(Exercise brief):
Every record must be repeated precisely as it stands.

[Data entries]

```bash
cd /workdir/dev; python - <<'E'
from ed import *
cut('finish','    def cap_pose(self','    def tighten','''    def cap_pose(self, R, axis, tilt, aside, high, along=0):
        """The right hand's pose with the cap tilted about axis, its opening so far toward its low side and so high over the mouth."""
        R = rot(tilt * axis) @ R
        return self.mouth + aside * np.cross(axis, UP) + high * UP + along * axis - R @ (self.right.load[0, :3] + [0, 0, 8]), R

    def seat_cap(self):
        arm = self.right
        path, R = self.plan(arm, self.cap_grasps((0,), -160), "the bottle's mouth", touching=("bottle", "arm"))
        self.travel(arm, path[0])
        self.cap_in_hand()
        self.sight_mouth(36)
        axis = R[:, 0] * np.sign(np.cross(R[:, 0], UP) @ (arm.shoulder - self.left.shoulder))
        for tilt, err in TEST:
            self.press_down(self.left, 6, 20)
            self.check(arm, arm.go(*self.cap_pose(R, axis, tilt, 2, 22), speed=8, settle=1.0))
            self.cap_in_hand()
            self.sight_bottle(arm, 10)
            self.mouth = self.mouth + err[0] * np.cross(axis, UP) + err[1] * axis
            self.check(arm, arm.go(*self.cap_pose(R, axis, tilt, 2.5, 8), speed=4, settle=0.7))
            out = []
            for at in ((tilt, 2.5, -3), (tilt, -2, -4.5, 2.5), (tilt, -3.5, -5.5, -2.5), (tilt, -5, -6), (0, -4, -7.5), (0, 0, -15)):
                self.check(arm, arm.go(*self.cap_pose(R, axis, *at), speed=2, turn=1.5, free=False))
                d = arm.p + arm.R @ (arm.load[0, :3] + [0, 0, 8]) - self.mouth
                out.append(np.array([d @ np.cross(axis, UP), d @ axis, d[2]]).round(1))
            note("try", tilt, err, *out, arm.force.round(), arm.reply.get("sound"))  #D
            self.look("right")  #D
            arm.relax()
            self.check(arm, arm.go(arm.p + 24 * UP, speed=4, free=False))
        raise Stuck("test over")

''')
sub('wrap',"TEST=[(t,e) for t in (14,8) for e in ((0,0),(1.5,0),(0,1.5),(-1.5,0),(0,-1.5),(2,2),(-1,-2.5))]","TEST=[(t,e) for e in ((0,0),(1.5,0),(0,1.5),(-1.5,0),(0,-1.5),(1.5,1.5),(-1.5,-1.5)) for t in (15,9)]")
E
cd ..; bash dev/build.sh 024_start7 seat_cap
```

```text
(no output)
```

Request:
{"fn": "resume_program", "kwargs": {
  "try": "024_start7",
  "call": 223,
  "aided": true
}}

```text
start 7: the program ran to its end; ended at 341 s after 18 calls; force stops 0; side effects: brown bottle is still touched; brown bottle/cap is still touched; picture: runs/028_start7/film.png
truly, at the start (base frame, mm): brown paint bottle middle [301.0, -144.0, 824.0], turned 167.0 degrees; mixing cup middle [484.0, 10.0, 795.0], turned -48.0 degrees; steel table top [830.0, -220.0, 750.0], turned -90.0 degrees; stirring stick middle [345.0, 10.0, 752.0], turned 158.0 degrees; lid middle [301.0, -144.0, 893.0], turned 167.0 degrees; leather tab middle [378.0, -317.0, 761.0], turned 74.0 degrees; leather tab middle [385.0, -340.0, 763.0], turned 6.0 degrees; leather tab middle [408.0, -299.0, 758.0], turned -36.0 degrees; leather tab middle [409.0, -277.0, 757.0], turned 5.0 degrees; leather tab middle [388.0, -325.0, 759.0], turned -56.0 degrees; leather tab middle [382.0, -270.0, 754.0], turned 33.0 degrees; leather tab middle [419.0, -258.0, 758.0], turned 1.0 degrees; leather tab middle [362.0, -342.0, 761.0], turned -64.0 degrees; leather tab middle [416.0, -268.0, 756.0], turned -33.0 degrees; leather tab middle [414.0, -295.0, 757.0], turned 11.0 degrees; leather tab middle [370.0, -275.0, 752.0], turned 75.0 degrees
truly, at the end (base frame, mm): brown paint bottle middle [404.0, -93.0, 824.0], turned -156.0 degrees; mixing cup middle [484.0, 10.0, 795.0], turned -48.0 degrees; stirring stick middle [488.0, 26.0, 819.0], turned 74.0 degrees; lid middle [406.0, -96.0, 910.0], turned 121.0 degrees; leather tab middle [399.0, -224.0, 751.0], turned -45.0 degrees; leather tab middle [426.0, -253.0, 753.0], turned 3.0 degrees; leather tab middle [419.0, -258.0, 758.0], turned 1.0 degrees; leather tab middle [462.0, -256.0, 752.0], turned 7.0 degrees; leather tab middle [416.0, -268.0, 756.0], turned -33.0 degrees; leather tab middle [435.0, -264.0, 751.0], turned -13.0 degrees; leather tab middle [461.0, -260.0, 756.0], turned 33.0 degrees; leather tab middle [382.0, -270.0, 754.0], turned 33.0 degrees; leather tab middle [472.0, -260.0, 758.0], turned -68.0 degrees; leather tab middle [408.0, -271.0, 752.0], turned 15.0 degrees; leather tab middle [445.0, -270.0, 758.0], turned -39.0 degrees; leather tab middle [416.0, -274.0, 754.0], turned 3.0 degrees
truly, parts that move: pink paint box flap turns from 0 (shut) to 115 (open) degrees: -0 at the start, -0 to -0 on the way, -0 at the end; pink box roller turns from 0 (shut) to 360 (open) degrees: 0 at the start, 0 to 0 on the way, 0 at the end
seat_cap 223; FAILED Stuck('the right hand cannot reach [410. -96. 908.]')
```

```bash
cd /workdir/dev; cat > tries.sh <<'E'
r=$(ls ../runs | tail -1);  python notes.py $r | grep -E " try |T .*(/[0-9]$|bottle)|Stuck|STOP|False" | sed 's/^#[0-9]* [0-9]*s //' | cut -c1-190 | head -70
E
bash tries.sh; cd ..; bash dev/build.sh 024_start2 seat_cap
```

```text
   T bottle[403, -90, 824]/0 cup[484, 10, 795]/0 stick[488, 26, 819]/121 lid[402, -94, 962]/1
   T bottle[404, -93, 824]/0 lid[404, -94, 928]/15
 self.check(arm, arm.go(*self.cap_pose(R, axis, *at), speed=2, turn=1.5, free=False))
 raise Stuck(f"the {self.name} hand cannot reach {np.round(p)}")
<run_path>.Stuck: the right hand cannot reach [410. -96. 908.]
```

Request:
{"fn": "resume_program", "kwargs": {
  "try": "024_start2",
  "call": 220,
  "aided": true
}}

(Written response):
```bash
cd /workdir/dev; python - <<'E'
from ed import *
cut('finish','    def cap_pose(self','    def tighten','''    def cap_pose(self, R, axis, tilt, aside, high, along=0):
        """The right hand's pose with the cap tilted about axis, its opening so far toward its low side and so high over the mouth."""
        R = rot(tilt * axis) @ R
        return self.mouth + aside * np.cross(axis, UP) + high * UP + along * axis - R @ (self.right.load[0, :3] + [0, 0, 8]), R

    def seat_cap(self):
        arm = self.right
        path, R = self.plan(arm, self.cap_grasps((0,), -160), "the bottle's mouth", touching=("bottle", "arm"))
        self.travel(arm, path[0])
        self.cap_in_hand()
        self.sight_mouth(36)
        axis = R[:, 0] * np.sign(np.cross(R[:, 0], UP) @ (arm.shoulder - self.left.shoulder))
        for tilt, err in TEST:
            self.press_down(self.left, 6, 20)
            self.check(arm, arm.go(*self.cap_pose(R, axis, tilt, 2, 22), speed=8, settle=1.0))
            self.cap_in_hand()
            self.sight_bottle(arm, 10)
            self.mouth = self.mouth + err[0] * np.cross(axis, UP) + err[1] * axis
            self.check(arm, arm.go(*self.cap_pose(R, axis, tilt, 2.5, 8), speed=4, settle=0.7))
            out = []
            for at in ((tilt, 2.5, -3), (tilt, -2, -4.5, 2.5), (tilt, -3.5, -5.5, -2.5), (tilt, -5, -6), (0, -4, -7.5), (0, 0, -15)):
                self.check(arm, arm.go(*self.cap_pose(R, axis, *at), speed=2, turn=1.5, free=False))
                d = arm.p + arm.R @ (arm.load[0, :3] + [0, 0, 8]) - self.mouth
                out.append(np.array([d @ np.cross(axis, UP), d @ axis, d[2]]).round(1))
            note("try", tilt, err, *out, arm.force.round(), arm.reply.get("sound"))  #D
            self.look("right")  #D
            arm.relax()
            self.check(arm, arm.go(arm.p + 24 * UP, speed=4, free=False))
        raise Stuck("test over")

''')
sub('wrap',"TEST=[(t,e) for t in (14,8) for e in ((0,0),(1.5,0),(0,1.5),(-1.5,0),(0,-1.5),(2,2),(-1,-2.5))]","TEST=[(t,e) for e in ((0,0),(1.5,0),(0,1.5),(-1.5,0),(0,-1.5),(1.5,1.5),(-1.5,-1.5)) for t in (15,9)]")
E
cd ..; bash dev/build.sh 024_start7 seat_cap
```

```text
(no output)
```

Request:
{"fn": "resume_program", "kwargs": {
  "try": "024_start7",
  "call": 223,
  "aided": true
}}

```text
start 7: the program ran to its end; ended at 341 s after 18 calls; force stops 0; side effects: brown bottle is still touched; brown bottle/cap is still touched; picture: runs/028_start7/film.png
truly, at the start (base frame, mm): brown paint bottle middle [301.0, -144.0, 824.0], turned 167.0 degrees; mixing cup middle [484.0, 10.0, 795.0], turned -48.0 degrees; steel table top [830.0, -220.0, 750.0], turned -90.0 degrees; stirring stick middle [345.0, 10.0, 752.0], turned 158.0 degrees; lid middle [301.0, -144.0, 893.0], turned 167.0 degrees; leather tab middle [378.0, -317.0, 761.0], turned 74.0 degrees; leather tab middle [385.0, -340.0, 763.0], turned 6.0 degrees; leather tab middle [408.0, -299.0, 758.0], turned -36.0 degrees; leather tab middle [409.0, -277.0, 757.0], turned 5.0 degrees; leather tab middle [388.0, -325.0, 759.0], turned -56.0 degrees; leather tab middle [382.0, -270.0, 754.0], turned 33.0 degrees; leather tab middle [419.0, -258.0, 758.0], turned 1.0 degrees; leather tab middle [362.0, -342.0, 761.0], turned -64.0 degrees; leather tab middle [416.0, -268.0, 756.0], turned -33.0 degrees; leather tab middle [414.0, -295.0, 757.0], turned 11.0 degrees; leather tab middle [370.0, -275.0, 752.0], turned 75.0 degrees
truly, at the end (base frame, mm): brown paint bottle middle [404.0, -93.0, 824.0], turned -156.0 degrees; mixing cup middle [484.0, 10.0, 795.0], turned -48.0 degrees; stirring stick middle [488.0, 26.0, 819.0], turned 74.0 degrees; lid middle [406.0, -96.0, 910.0], turned 121.0 degrees; leather tab middle [399.0, -224.0, 751.0], turned -45.0 degrees; leather tab middle [426.0, -253.0, 753.0], turned 3.0 degrees; leather tab middle [419.0, -258.0, 758.0], turned 1.0 degrees; leather tab middle [462.0, -256.0, 752.0], turned 7.0 degrees; leather tab middle [416.0, -268.0, 756.0], turned -33.0 degrees; leather tab middle [435.0, -264.0, 751.0], turned -13.0 degrees; leather tab middle [461.0, -260.0, 756.0], turned 33.0 degrees; leather tab middle [382.0, -270.0, 754.0], turned 33.0 degrees; leather tab middle [472.0, -260.0, 758.0], turned -68.0 degrees; leather tab middle [408.0, -271.0, 752.0], turned 15.0 degrees; leather tab middle [445.0, -270.0, 758.0], turned -39.0 degrees; leather tab middle [416.0, -274.0, 754.0], turned 3.0 degrees
truly, parts that move: pink paint box flap turns from 0 (shut) to 115 (open) degrees: -0 at the start, -0 to -0 on the way, -0 at the end; pink box roller turns from 0 (shut) to 360 (open) degrees: 0 at the start, 0 to 0 on the way, 0 at the end
seat_cap 223; FAILED Stuck('the right hand cannot reach [410. -96. 908.]')
```

```bash
cd /workdir/dev; cat > tries.sh <<'E'
r=$(ls ../runs | tail -1);  python notes.py $r | grep -E " try |T .*(/[0-9]$|bottle)|Stuck|STOP|False" | sed 's/^#[0-9]* [0-9]*s //' | cut -c1-190 | head -70
E
bash tries.sh; cd ..; bash dev/build.sh 024_start2 seat_cap
```

```text
   T bottle[403, -90, 824]/0 cup[484, 10, 795]/0 stick[488, 26, 819]/121 lid[402, -94, 962]/1
   T bottle[404, -93, 824]/0 lid[404, -94, 928]/15
 self.check(arm, arm.go(*self.cap_pose(R, axis, *at), speed=2, turn=1.5, free=False))
 raise Stuck(f"the {self.name} hand cannot reach {np.round(p)}")
<run_path>.Stuck: the right hand cannot reach [410. -96. 908.]
```

Request:
{"fn": "resume_program", "kwargs": {
  "try": "024_start2",
  "call": 220,
  "aided": true
}}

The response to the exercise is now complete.